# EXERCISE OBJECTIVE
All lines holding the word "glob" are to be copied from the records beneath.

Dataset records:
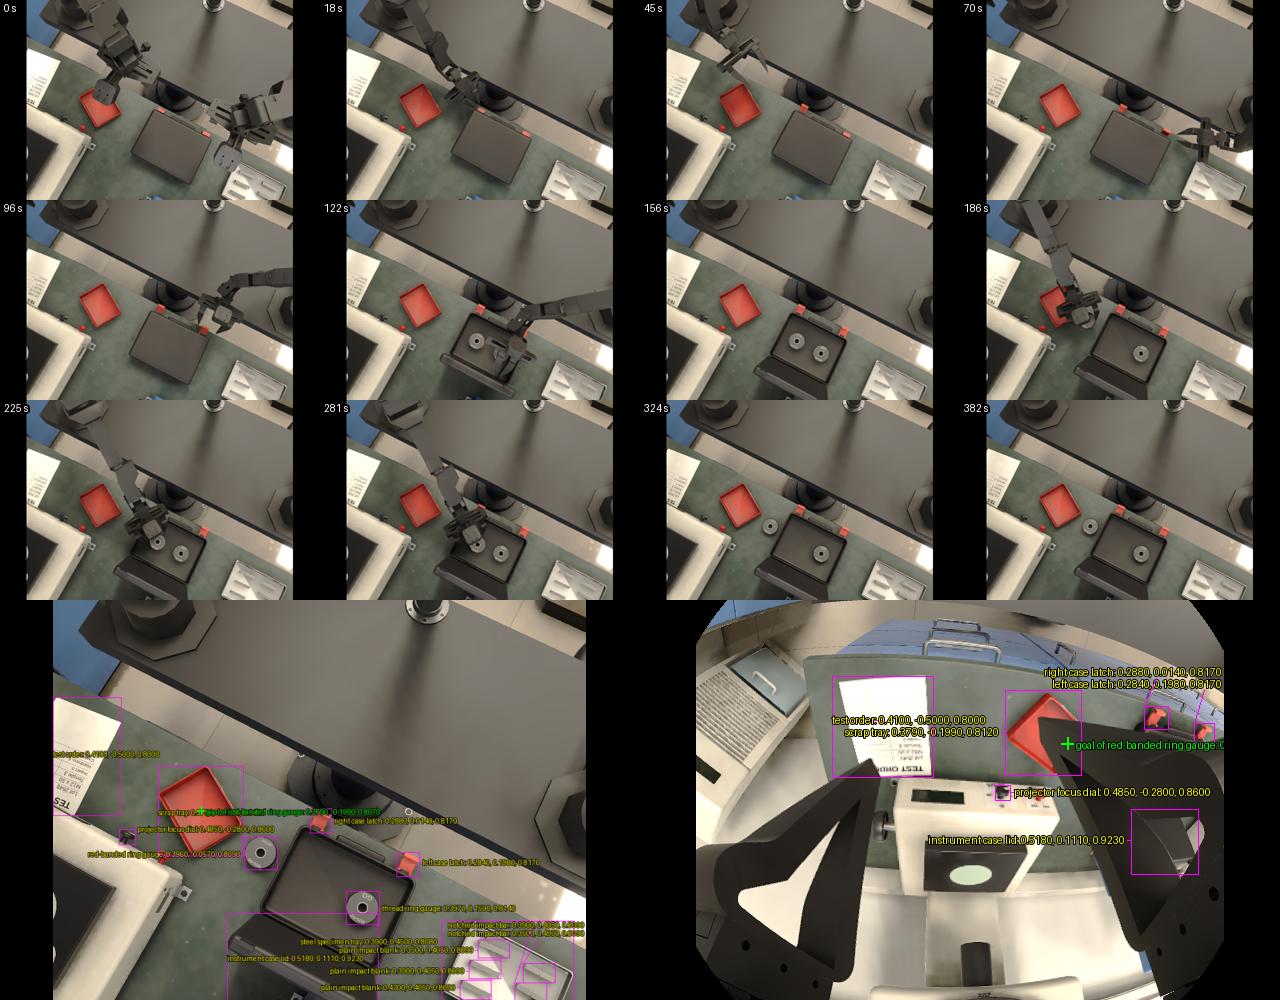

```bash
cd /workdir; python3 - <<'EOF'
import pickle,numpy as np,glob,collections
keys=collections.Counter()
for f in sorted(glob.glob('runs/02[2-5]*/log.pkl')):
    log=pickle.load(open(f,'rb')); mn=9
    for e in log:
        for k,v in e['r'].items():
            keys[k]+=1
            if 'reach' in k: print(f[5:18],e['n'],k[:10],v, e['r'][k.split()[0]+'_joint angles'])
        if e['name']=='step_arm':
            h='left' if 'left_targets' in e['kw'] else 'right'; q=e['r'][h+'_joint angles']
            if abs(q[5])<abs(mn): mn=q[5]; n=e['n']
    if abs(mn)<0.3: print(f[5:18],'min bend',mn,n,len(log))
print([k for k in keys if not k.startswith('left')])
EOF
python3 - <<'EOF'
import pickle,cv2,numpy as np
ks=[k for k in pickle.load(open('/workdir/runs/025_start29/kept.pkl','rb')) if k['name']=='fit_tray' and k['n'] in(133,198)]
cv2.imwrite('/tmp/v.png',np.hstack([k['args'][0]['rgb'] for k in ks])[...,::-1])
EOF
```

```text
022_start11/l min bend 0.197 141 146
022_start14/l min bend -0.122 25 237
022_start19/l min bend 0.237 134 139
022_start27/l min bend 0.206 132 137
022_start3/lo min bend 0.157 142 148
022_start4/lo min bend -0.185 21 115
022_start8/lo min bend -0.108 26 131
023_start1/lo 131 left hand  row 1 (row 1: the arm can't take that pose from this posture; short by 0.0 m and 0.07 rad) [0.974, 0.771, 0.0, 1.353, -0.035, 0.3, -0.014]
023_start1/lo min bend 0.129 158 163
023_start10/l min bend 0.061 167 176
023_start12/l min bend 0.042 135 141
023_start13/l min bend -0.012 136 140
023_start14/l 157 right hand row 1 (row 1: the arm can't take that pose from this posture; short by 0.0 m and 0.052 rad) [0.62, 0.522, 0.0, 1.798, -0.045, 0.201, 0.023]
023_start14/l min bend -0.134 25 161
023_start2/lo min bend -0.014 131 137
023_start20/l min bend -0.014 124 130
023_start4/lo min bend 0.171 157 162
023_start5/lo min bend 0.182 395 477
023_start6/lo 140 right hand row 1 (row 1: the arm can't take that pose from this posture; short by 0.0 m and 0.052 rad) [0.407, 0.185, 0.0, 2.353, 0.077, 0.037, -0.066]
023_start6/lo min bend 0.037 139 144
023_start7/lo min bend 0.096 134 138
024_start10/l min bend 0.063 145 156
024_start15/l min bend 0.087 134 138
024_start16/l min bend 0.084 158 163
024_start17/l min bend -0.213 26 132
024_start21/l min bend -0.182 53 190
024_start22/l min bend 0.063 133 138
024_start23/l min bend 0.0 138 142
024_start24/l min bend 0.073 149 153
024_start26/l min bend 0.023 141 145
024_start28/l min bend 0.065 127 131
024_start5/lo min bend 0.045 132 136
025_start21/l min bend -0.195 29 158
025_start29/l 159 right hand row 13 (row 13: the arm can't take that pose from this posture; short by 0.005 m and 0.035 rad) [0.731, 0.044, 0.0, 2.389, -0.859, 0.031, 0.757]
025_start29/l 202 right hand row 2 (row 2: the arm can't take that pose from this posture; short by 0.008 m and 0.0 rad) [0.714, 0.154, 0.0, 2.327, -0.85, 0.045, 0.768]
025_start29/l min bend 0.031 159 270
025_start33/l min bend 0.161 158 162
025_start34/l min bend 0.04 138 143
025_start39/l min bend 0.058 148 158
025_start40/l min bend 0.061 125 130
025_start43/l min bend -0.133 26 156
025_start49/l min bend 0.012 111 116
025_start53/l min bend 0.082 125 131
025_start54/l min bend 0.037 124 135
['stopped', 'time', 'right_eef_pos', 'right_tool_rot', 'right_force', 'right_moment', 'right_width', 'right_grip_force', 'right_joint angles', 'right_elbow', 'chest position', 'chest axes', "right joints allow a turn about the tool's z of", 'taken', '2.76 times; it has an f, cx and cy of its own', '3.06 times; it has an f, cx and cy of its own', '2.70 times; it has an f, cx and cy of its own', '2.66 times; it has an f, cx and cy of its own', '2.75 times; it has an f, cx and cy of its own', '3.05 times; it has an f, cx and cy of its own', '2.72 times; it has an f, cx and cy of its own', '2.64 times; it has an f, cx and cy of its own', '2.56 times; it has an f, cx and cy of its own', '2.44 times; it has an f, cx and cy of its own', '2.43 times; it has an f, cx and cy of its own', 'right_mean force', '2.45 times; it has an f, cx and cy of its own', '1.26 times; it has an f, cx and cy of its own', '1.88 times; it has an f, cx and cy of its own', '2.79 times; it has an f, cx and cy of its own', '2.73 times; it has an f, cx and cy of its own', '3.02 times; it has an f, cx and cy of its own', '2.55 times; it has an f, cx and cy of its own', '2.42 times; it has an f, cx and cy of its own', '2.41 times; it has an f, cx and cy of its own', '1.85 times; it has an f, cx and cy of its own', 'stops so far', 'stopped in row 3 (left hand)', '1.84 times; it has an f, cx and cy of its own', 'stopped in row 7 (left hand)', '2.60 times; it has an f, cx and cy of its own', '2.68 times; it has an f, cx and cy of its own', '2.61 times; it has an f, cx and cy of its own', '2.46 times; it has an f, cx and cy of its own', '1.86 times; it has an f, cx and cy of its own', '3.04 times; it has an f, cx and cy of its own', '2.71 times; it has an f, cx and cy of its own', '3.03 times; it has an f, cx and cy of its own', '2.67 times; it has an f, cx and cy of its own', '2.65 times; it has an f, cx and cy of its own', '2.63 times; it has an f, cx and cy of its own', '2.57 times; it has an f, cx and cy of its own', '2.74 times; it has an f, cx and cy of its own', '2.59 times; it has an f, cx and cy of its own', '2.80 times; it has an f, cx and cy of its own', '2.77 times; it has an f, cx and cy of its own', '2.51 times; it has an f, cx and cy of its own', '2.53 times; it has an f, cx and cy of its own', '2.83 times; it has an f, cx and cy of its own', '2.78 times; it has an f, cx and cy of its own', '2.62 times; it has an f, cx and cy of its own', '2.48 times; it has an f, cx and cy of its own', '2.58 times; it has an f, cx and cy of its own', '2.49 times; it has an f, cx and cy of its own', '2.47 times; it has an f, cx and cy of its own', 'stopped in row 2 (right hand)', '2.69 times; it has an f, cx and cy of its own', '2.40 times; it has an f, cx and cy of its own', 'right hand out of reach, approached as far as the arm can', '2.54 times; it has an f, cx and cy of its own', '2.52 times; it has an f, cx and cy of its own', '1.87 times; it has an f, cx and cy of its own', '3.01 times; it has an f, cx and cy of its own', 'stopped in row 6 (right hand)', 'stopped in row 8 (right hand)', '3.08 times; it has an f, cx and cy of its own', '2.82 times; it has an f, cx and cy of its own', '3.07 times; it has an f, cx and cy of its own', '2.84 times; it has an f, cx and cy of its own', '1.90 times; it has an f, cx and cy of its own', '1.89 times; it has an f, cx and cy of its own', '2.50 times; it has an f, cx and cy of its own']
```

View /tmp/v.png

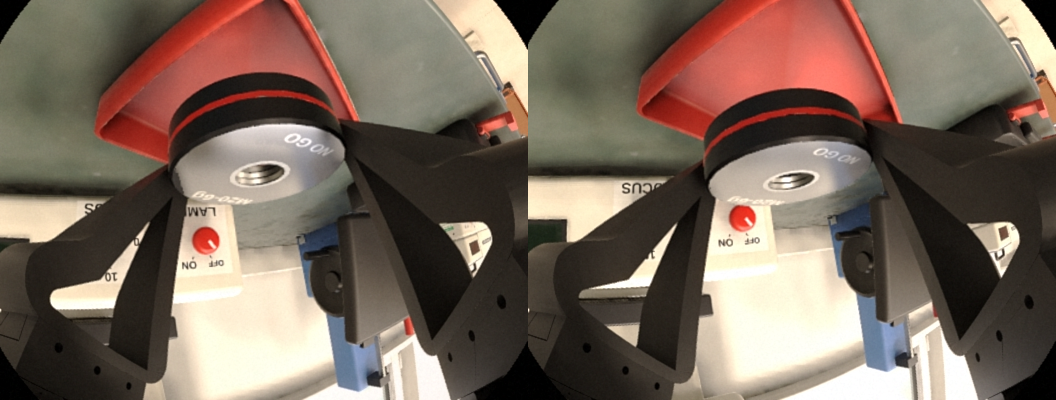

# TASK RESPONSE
import pickle,numpy as np,glob,collections
for f in sorted(glob.glob('runs/02[2-5]*/log.pkl')):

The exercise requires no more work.